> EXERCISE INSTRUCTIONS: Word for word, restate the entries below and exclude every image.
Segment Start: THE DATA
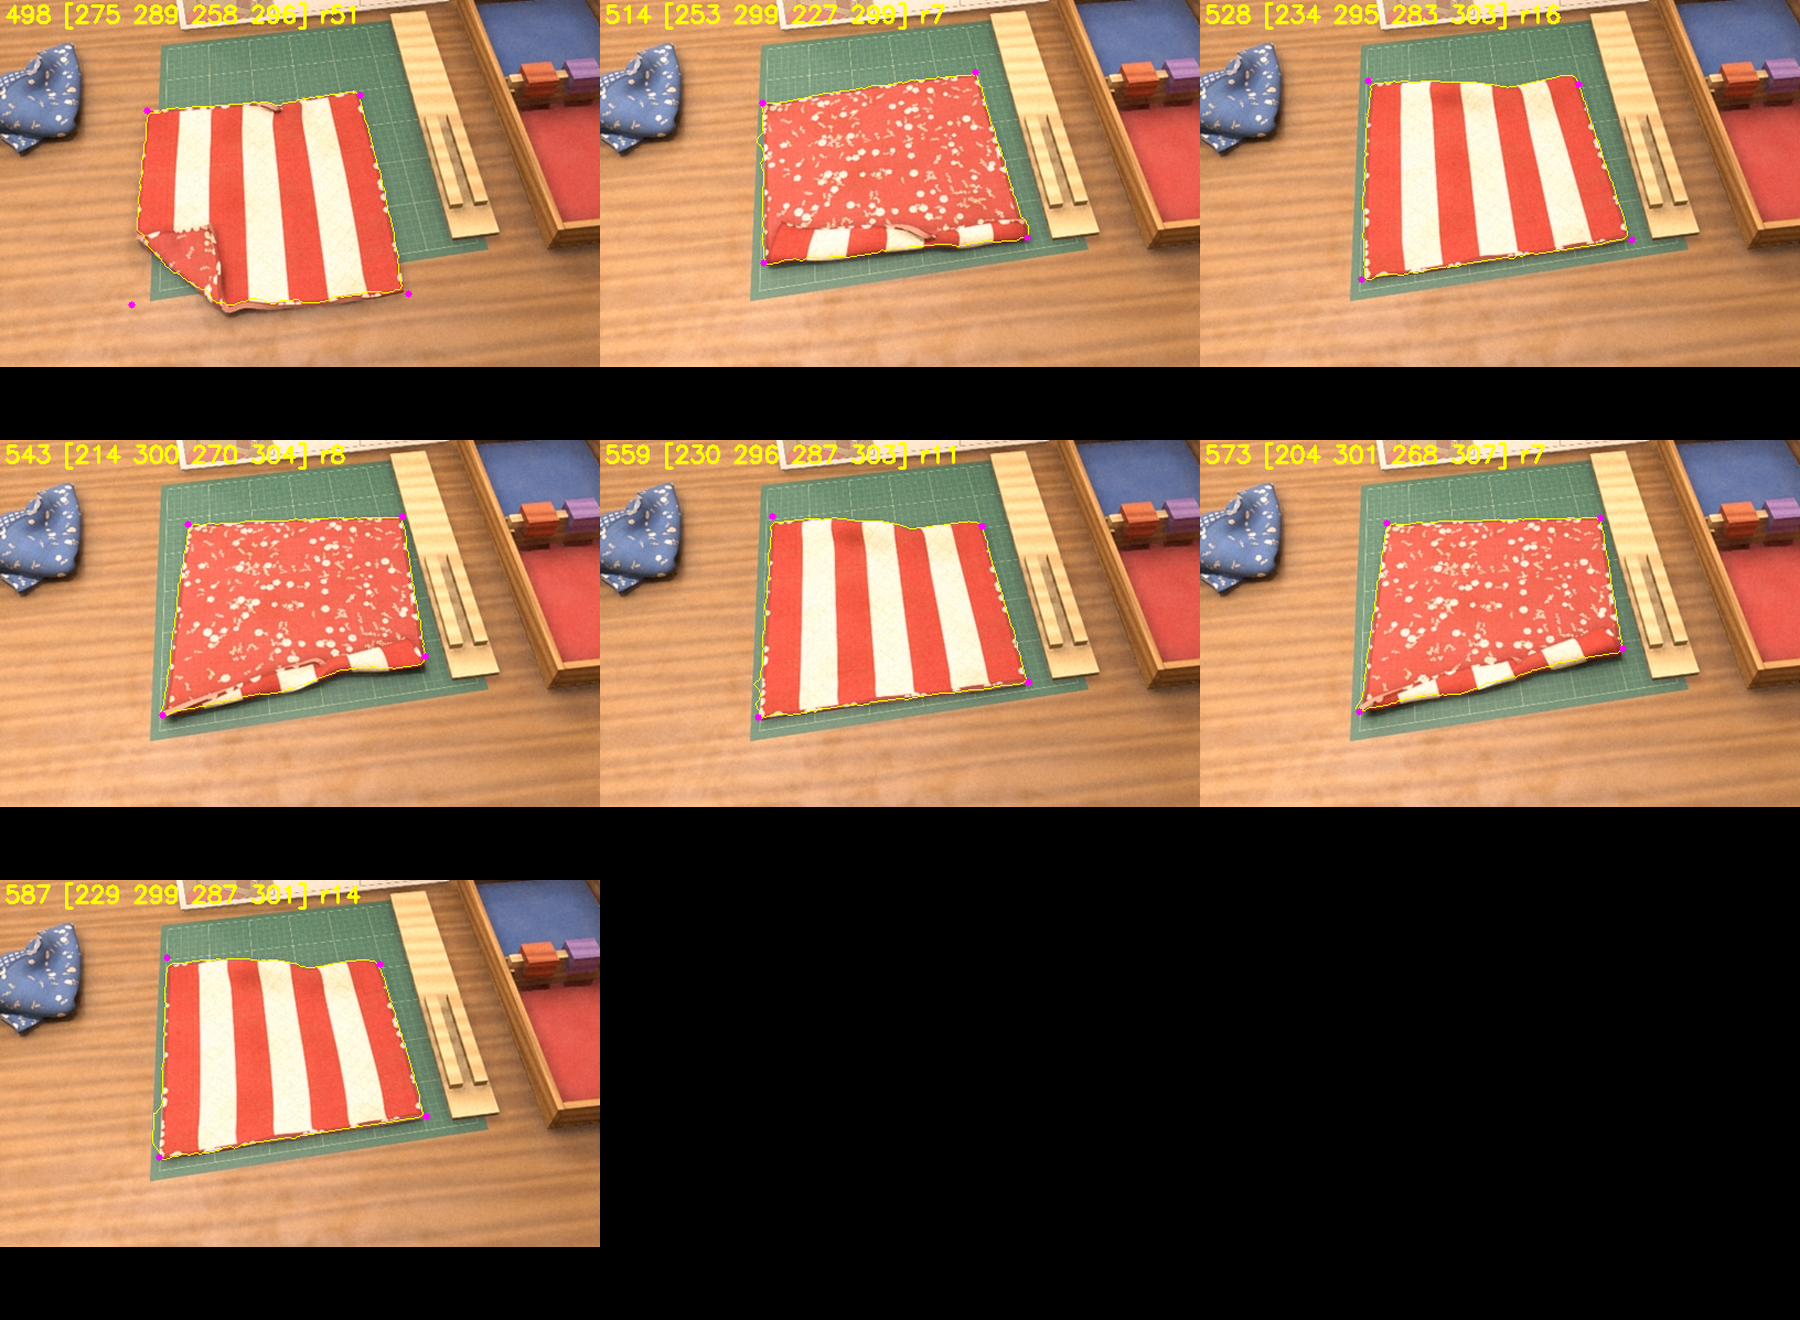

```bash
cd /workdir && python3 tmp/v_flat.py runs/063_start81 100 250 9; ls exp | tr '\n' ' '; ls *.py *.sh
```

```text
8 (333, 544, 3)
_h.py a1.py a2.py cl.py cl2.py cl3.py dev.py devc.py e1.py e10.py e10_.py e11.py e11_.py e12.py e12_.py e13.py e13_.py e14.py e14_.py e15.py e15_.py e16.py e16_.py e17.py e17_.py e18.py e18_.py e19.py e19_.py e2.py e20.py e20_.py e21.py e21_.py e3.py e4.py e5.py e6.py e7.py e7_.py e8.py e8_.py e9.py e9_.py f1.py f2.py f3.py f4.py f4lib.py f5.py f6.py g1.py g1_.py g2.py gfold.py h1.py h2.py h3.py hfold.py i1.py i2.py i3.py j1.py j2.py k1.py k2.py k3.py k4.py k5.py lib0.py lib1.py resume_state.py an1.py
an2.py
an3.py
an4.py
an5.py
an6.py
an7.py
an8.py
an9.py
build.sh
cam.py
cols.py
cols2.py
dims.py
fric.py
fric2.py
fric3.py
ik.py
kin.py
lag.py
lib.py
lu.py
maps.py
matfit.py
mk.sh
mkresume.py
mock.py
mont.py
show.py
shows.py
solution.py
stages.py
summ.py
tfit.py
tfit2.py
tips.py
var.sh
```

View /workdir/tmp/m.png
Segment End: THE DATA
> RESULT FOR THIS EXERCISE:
```bash
cd /workdir && python3 tmp/v_flat.py runs/063_start81 100 250 9; ls exp | tr '\n' ' '; ls *.py *.sh
```

```text
8 (333, 544, 3)
_h.py a1.py a2.py cl.py cl2.py cl3.py dev.py devc.py e1.py e10.py e10_.py e11.py e11_.py e12.py e12_.py e13.py e13_.py e14.py e14_.py e15.py e15_.py e16.py e16_.py e17.py e17_.py e18.py e18_.py e19.py e19_.py e2.py e20.py e20_.py e21.py e21_.py e3.py e4.py e5.py e6.py e7.py e7_.py e8.py e8_.py e9.py e9_.py f1.py f2.py f3.py f4.py f4lib.py f5.py f6.py g1.py g1_.py g2.py gfold.py h1.py h2.py h3.py hfold.py i1.py i2.py i3.py j1.py j2.py k1.py k2.py k3.py k4.py k5.py lib0.py lib1.py resume_state.py an1.py
an2.py
an3.py
an4.py
an5.py
an6.py
an7.py
an8.py
an9.py
build.sh
cam.py
cols.py
cols2.py
dims.py
fric.py
fric2.py
fric3.py
ik.py
kin.py
lag.py
lib.py
lu.py
maps.py
matfit.py
mk.sh
mkresume.py
mock.py
mont.py
show.py
shows.py
solution.py
stages.py
summ.py
tfit.py
tfit2.py
tips.py
var.sh
```

View /workdir/tmp/m.png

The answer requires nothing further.